От мельницы с пригорка спускается женщина; ближе и ближе мелькает она в густой и высокой ржи. Никто не должен догадываться о моих секретных занятиях по химии. Я старательно прячу жестянку под кочку. Сегодня мыло и порох не удались, - унывать не след: удадутся непременно завтра. В женщине я узнаю странницу Наталью. Голова ее повязана серым ситцевым платком, концы платка надо лбом торчат рожками, за спиной плетеная котомка. Наталья идет споро, легко, опираясь на посошок. Ей лет за сорок, но по лицу возраст ее определить трудно: она загорела, обветрилась почти до черноты. На ней домотканная в клетку юбка, белый шерстяной зипун, ноги в запыленных лапотках, крепко и аккуратно обмотаны онучами и бечевкой. Я окликаю Наталью.

Здравствуй, милай, здравствуй, хозяин, - приветливо отвечает Наталья, вытирая крепко губы в мелких морщинках. - Примешь ли в дом гостью? Все ли живы-здоровы?

Спасибо. Все живы-здоровы. В гости приму.

Я говорю солидно, будто и впрямь я хозяин. Шагаю рядом с Натальей вразвалку, по-мужицки.

Наталья из соседней деревни, лет десять назад она сразу лишилась мужа и троих детей: в отлучку ее они померли от угара. С тех самых пор она продала хату, бросила хозяйство и странствует.

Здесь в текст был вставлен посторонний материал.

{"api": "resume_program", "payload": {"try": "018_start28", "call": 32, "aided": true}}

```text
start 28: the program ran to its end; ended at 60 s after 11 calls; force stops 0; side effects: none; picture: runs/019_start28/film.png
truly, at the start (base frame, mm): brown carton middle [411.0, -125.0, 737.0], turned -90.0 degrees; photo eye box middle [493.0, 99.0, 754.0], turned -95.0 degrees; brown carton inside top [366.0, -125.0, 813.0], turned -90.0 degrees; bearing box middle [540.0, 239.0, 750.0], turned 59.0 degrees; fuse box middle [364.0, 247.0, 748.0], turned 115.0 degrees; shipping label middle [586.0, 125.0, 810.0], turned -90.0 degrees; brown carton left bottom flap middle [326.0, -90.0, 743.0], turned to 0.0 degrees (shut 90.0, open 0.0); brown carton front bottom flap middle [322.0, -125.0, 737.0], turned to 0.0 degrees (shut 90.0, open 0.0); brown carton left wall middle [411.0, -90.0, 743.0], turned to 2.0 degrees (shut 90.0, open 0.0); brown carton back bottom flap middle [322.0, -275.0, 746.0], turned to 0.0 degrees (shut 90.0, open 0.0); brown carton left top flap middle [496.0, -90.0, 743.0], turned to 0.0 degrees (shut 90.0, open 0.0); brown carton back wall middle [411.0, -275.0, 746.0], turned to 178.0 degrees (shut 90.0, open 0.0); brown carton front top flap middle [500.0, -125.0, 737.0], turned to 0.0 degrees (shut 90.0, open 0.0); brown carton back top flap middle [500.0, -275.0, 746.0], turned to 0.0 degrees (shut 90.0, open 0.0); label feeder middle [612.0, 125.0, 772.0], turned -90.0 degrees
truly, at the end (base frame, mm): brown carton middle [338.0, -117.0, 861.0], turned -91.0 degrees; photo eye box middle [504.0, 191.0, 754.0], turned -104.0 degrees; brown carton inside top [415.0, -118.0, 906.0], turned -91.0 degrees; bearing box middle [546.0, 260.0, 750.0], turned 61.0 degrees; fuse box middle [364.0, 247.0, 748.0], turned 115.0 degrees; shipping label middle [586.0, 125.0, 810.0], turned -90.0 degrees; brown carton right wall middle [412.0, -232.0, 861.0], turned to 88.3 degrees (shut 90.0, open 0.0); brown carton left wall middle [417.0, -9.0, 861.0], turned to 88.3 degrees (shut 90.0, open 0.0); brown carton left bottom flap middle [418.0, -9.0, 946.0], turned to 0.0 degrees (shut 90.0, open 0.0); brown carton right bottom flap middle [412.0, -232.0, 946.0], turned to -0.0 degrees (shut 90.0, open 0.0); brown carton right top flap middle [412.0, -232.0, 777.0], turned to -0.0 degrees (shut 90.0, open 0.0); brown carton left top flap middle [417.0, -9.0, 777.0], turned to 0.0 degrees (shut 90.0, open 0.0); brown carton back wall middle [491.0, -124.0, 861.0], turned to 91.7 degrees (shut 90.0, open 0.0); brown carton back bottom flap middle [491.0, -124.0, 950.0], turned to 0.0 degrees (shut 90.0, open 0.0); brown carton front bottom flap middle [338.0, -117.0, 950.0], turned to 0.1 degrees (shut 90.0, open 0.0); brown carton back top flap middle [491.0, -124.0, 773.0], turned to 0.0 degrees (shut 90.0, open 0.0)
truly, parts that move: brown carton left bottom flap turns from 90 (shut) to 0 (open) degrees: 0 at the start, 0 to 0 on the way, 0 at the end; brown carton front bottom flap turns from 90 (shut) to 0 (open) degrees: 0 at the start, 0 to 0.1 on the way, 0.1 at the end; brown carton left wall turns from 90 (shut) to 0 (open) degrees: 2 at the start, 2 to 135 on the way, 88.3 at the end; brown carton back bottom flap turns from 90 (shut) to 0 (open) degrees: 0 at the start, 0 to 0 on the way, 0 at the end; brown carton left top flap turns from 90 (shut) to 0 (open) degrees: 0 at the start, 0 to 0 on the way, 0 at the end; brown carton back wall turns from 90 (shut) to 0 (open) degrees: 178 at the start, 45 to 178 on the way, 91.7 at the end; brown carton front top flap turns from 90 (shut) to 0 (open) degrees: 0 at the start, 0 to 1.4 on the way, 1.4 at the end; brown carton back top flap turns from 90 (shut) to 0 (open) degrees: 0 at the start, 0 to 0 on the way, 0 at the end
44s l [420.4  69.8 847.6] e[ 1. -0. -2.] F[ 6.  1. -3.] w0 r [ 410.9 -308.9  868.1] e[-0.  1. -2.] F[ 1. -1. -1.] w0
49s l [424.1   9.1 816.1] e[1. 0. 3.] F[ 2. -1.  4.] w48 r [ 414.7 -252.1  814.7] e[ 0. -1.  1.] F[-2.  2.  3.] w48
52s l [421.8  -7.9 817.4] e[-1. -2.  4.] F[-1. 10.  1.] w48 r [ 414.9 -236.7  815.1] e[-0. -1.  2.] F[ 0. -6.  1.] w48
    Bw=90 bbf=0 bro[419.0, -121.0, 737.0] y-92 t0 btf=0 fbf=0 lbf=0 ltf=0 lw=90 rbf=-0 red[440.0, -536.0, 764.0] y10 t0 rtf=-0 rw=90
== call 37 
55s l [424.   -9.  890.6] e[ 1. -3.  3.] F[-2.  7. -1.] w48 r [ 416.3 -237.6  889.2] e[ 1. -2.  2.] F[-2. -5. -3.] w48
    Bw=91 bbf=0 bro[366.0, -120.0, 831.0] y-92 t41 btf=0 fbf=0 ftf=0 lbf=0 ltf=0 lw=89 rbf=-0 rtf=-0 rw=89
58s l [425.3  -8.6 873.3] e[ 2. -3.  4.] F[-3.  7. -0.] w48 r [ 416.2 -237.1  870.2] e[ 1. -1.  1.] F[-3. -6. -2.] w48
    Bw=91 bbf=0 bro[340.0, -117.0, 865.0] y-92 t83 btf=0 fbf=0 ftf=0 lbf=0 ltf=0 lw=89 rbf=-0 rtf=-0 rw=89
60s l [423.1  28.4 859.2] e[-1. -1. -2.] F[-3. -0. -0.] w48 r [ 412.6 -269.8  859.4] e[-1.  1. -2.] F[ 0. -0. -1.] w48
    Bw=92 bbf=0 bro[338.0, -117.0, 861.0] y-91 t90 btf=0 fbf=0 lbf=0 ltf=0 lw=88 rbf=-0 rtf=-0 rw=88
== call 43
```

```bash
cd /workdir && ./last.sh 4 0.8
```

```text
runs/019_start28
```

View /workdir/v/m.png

Говорит Наталья негромко, певуче, простодушно. Слова ее чисты, будто вымыты, такие же близкие, понятные, как небо, поле, хлеба, деревенские избы. И вся Наталья простая, теплая, спокойная и величавая. Наталья ничему не удивляется: все она видела, все пережила, о современных делах и происшествиях, даже темных и страшных, она рассказывает, точно их отделяют от нашей жизни тысячелетия. Никому Наталья не льстит; очень в ней хорошо, что она не ходит по монастырям и святым местам, не ищет чудотворных икон. Она - житейская и говорит о житейском. В ней нет лишнего, нет суетливости. Бремя странницы Наталья несет легко и горе свое от людей она хоронит. У нее удивительная память. Она помнит, когда и чем в такой-то семье хворали дети, куда великим постом Харламов или Сидоров хаживали на заработки, хорошо ли, сытно ли там им жилось и какую обнову принесли они хозяйкам.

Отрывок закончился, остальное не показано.